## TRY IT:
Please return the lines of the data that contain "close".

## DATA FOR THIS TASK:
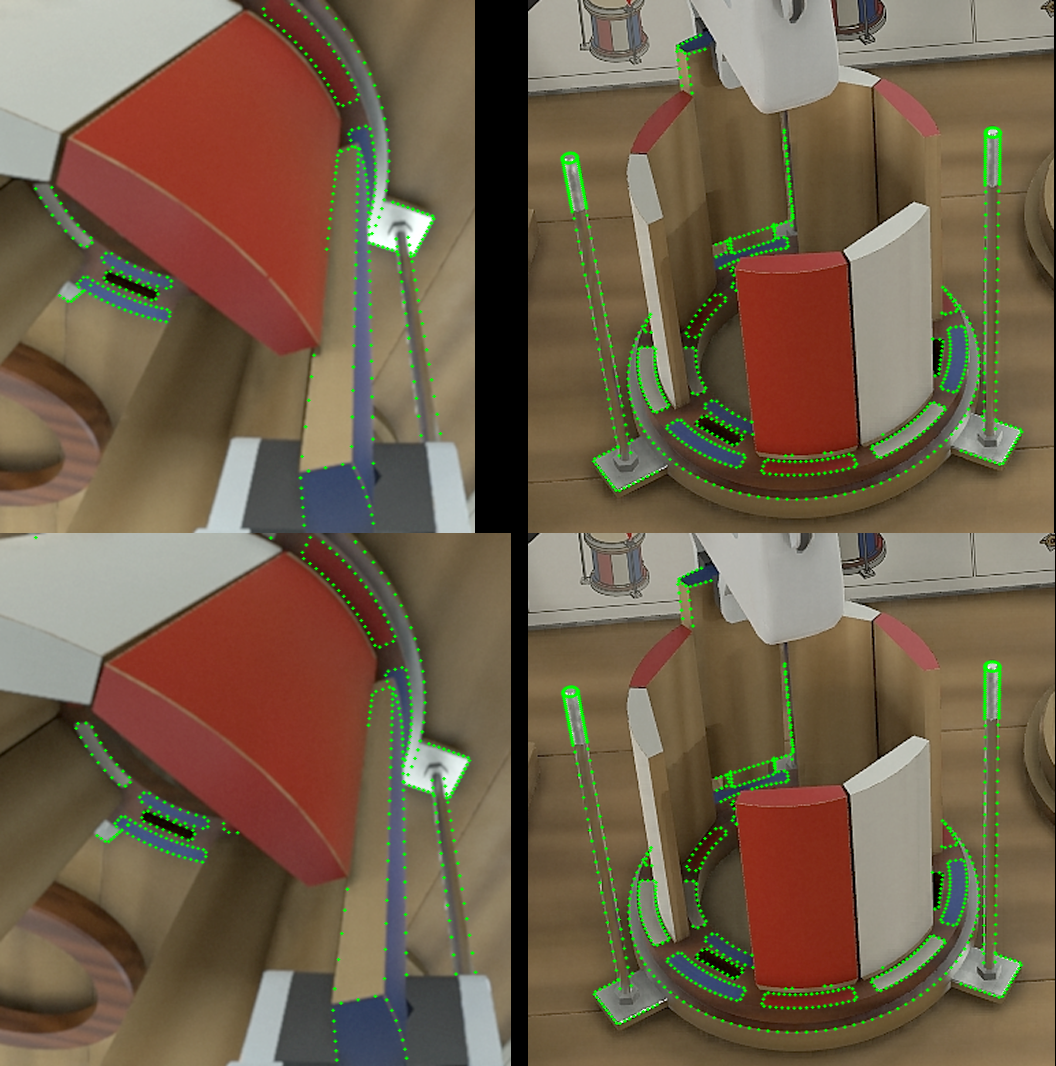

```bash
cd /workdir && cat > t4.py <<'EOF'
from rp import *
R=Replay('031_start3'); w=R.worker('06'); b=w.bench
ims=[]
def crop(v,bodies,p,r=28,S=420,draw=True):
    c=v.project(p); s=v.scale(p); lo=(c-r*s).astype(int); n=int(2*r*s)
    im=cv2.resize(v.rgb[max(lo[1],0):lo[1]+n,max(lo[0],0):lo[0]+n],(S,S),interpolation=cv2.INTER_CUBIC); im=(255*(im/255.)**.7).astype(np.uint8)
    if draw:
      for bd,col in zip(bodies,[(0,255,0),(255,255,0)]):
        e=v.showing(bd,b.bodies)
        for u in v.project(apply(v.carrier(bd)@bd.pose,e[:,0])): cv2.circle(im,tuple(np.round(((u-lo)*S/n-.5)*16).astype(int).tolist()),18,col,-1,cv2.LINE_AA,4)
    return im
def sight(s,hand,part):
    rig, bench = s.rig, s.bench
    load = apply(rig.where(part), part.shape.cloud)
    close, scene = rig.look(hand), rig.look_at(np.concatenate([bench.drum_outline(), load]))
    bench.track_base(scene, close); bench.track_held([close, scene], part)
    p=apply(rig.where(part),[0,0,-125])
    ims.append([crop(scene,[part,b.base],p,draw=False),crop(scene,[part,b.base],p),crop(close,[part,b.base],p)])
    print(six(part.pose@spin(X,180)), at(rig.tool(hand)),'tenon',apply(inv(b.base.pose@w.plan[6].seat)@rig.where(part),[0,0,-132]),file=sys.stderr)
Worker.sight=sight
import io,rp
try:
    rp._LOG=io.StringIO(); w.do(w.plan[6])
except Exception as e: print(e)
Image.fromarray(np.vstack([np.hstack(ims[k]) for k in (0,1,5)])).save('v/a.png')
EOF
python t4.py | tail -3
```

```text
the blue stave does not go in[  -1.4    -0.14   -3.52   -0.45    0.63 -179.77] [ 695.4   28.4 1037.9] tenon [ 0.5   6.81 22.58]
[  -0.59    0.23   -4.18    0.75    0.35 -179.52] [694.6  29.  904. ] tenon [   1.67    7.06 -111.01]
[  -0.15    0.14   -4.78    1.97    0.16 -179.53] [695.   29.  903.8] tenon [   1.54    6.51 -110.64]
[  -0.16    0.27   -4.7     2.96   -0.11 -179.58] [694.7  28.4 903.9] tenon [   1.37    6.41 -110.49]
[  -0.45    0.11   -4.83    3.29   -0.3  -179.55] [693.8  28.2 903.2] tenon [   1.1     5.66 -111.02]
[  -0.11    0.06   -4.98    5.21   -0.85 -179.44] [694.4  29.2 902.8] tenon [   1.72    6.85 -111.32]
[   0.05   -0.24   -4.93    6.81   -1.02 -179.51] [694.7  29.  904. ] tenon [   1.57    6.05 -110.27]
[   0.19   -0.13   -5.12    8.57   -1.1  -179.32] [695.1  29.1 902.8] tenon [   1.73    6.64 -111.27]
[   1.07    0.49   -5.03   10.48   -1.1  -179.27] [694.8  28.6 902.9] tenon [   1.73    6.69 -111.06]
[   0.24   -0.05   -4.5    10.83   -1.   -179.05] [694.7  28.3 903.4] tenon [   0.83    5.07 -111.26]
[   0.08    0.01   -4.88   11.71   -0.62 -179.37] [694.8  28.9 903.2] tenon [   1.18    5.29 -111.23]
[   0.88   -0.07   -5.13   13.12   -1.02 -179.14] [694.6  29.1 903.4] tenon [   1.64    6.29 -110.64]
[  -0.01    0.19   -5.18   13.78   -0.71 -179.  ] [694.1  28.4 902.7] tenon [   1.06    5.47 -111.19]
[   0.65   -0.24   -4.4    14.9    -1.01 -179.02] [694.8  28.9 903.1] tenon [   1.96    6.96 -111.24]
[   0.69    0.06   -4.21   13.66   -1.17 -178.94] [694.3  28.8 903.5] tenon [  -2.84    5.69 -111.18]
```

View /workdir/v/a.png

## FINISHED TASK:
    close, scene = rig.look(hand), rig.look_at(np.concatenate([bench.drum_outline(), load]))
    bench.track_base(scene, close); bench.track_held([close, scene], part)
    ims.append([crop(scene,[part,b.base],p,draw=False),crop(scene,[part,b.base],p),crop(close,[part,b.base],p)])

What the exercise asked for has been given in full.